Of the seven men sitting as judges only one, Ousmane Goundiam, a member of the Senegalese Supreme Court, who presided, was a magistrate. The others were deputies designated by the National Assembly to serve as judges in the present trial.

The state’s case was argued by a specially appointed procureur général, Ousmane Camara. Dia and the other accused were defended by French attorneys, who flew in from Paris, and by three Senegalese, among them, Abdoulaye Wade, the brilliant head of legal studies at the University of Dakar.

Three of Dia’s co-defendants: from left to right, Valdiodio N’Diaye, Alioune Tall, and Joseph M’Baye, respectively former Ministers of Finance, Information, and Commerce in the Dia government. Behind them are seen four of the French attorneys for the defense. (Photos courtesy Dakar-Matin, Senegalese Ministry of Information, and Photo Bracher, Dakar) — BlogGuinée.

The Case for the Prosecution

The charges against Mamadou Dia were seven:

  1. That he had ordered the expulsion of the deputies from the National Assembly Building
  2. That he had ordered the arrest of four deputies without legitimate cause or warrant
  3. That he had had the telephone lines to the President’s palace cut to prevent the President’s fulfilling his constitutional functions
  4. That he had ordered an attack on the President’s palace
  5. That he had sought to raise an armed band
  6. That he had assumed unauthorized command of the armed forces against legitimate authority and in disregard of a requisition order signed by the President under Article 24 of the Senegalese Constitution and
  7. That he had perpetrated acts against the liberty of individual citizens.

Two separate but related issues, crucial to the substance of the charges, occupied the attention of the prosecution during the trial. The first concerned Mamadou Dia’s violation of the Constitution; the second, the thorny issue of party-government relations. Ultimately, the latter reduced itself to the basic question: “Which was the higher authority in the land—the party or the Constitution ?”

The prosecution’s position on the first issue, namely Mamadou Dia’s violation of the Constitution, was quite clear. In ordering the expulsion of the deputies from the Assembly, arresting four of their members, and cutting off telephone communication with the President’s palace, Dia had exceeded the limits of his constitutional authority and had trampled on the rights of parliament. His isolation of the palace clearly impeded President Léopold Senghor‘s exercise of his constitutional functions.

To the prosecution, Dia’s countermanding of President Senghor’s order requisitioning the nation’s armed forces and his issuance of another requisition order, placing the nation’s armed forces under his own command, constituted usurpation of presidential prerogative and illegal assumption of military authority. Furthermore, Dia’s continued exercise of command over the gendarmerie and the Dakar police force, even after his government had been officially overthrown by the Assembly’s vote of censure, amounted to raising an armed band against legitimate state authority (i.e., the President).

The charge of perpetrating arbitrary acts against the liberty of individual citizens was based on Dia’s arrest of the four deputies and the detention by his followers of the head of the central telephone exchange, an action taken to facilitate isolation of the President’s palace.
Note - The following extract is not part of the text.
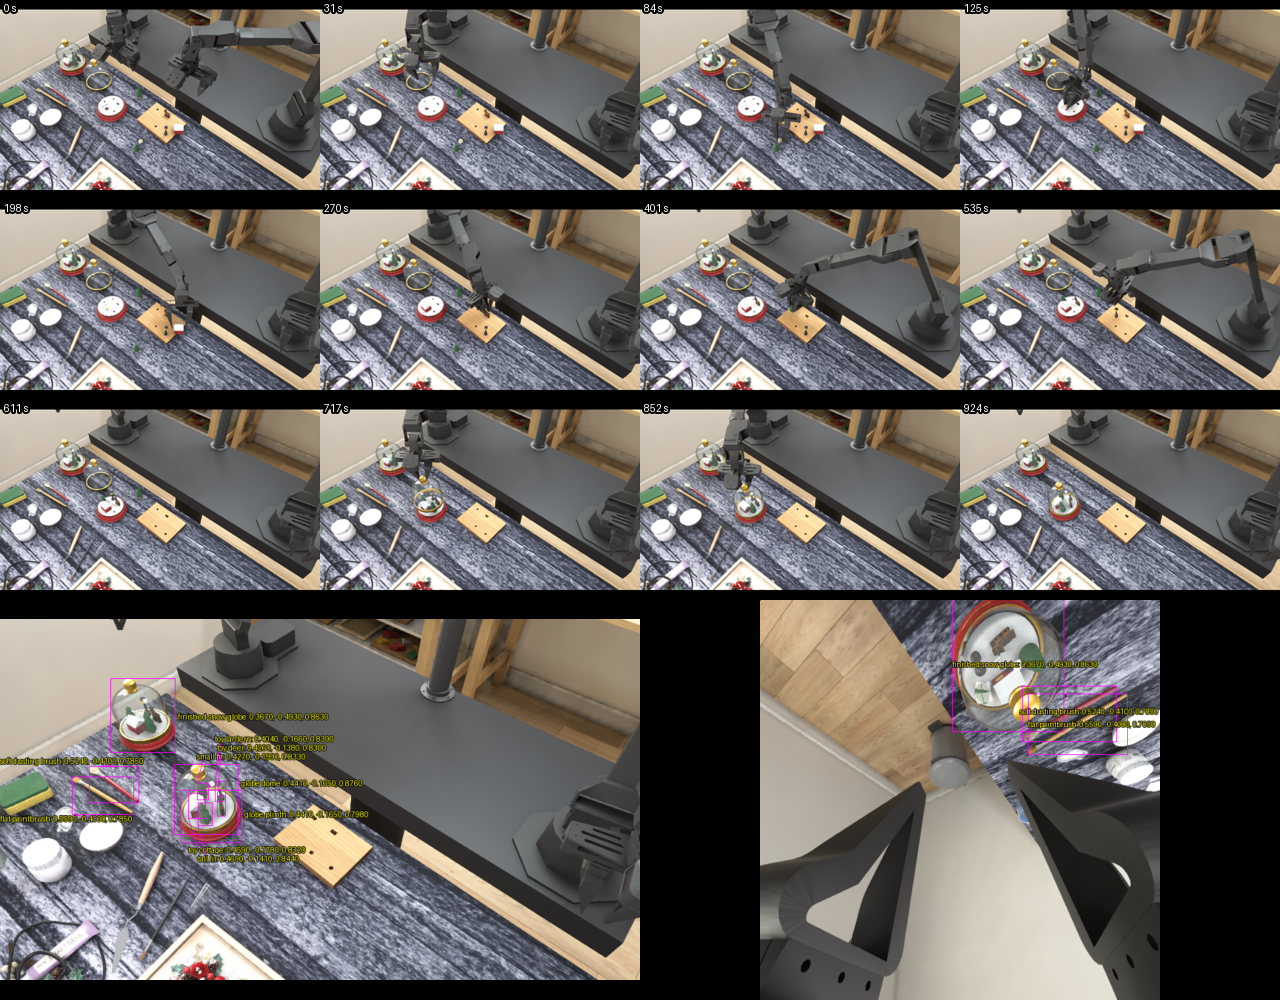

Much more complex was the second issue, whether the party or the Constitution was the higher authority in the land. Yet this issue had to be raised by the prosecution, for the defense’s entire case rested on the claim that Dia’s actions were both legitimate and understandable in the light of the doctrine of party supremacy supposedly in force at that time in Senegal.

The prosecutor challenged the validity of this doctrine. He did not hesitate to point out that the Senegalese Constitution nowhere spoke of the party, much less accorded it the supremacy now imputed to it. What was more, the rules of the UPS themselves did not claim for the party a position superior to that of the nation’s Constitution. “How can you claim that any law or doctrine can be put above the Constitution, the source of all legality in the country?” he asked the defense. The point was difficult to refute.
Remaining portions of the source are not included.